The new health chief said he has been meeting with most senior members of the administration on a "game plan," which he said involved working on how to increase generic and branded drug competition to lower prices.
He said that he and other administration officials have been examining "how we end gaming of the patent system by branded pharmaceutical companies so that we get more low-cost generics out on the market" — actions Gottlieb has been working on at the FDA.
Azar said he and his team were also looking at ways to ensure the benefits from the discounts insurance companies receive from drug manufacturers — which are paid through middlemen entities known as pharmacy benefit managers — are passed on to patients so they can pay lower out-of-pocket costs at the pharmacy.
But "most importantly" he was searching for ways to create incentives aimed at getting drugmakers to lower rather than raise their prices, he added.
Azar, a former executive at Eli Lilly and Co., had complained during his Jan. 9 confirmation hearing that biopharmaceutical manufacturers do not lower their prices because the system does not provide incentives to do so.
Indiana opioid funds
Azar's Feb. 2 drug pricing remarks came during a news conference in Indiana, where he ventured outside of Washington for the first time in his new role to announce his agency had granted that state the second ever federal waiver to require able-bodied adults to work or engage in other community activities, such as skills training, education, job search, volunteering or caregiving, in exchange for receiving Medicaid benefits.
Kentucky was the first state granted the work requirement waiver, receiving it on Jan. 12.
As part of Indiana's waiver, the federal government is allowing the state to use up to $80 million each year for the next three years — or up to $240 million in total — to support efforts to combat the opioid epidemic.

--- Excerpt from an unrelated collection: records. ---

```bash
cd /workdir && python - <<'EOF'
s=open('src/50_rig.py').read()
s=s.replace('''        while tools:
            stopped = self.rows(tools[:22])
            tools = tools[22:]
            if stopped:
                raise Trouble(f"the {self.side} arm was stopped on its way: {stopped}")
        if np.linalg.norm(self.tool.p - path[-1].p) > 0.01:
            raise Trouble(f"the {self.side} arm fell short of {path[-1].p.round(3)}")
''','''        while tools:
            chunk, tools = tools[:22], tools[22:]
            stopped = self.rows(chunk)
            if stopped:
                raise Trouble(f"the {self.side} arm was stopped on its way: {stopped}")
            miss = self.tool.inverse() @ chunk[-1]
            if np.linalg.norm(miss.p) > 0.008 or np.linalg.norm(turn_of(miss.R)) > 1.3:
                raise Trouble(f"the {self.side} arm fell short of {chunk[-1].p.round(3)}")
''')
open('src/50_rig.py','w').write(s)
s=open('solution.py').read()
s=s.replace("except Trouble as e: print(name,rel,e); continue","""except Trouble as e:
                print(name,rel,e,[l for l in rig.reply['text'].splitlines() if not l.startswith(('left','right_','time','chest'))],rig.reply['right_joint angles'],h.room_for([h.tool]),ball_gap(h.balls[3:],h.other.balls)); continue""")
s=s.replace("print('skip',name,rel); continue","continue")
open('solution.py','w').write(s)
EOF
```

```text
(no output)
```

A range of addiction treatment options — inpatient, outpatient and residential — will be available for low-income beneficiaries enrolled in either the state's traditional Medicaid program or its expanded Healthy Indiana Program, said Jennifer Walthall, secretary of Indiana's Family and Social Services Administration.
Walthall emphasized the $240 million was not a grant, but would come through the Medicaid reimbursement process and was based on an estimate of the number of beneficiaries anticipated to use the opioid addiction services.
"This is about giving them access to more hospitals and other facilities to help them recover, as well as expanding access to recovery opportunities in their communities," Walthall told reporters.
"It is not an overstatement to say this is not going to just change lives. This in fact is going to be able to save lives," Indiana Gov. Eric Holcomb said.
While Indiana may have additional opioid funding support, Trump has yet to ask Congress for new funds to fight the epidemic nationwide.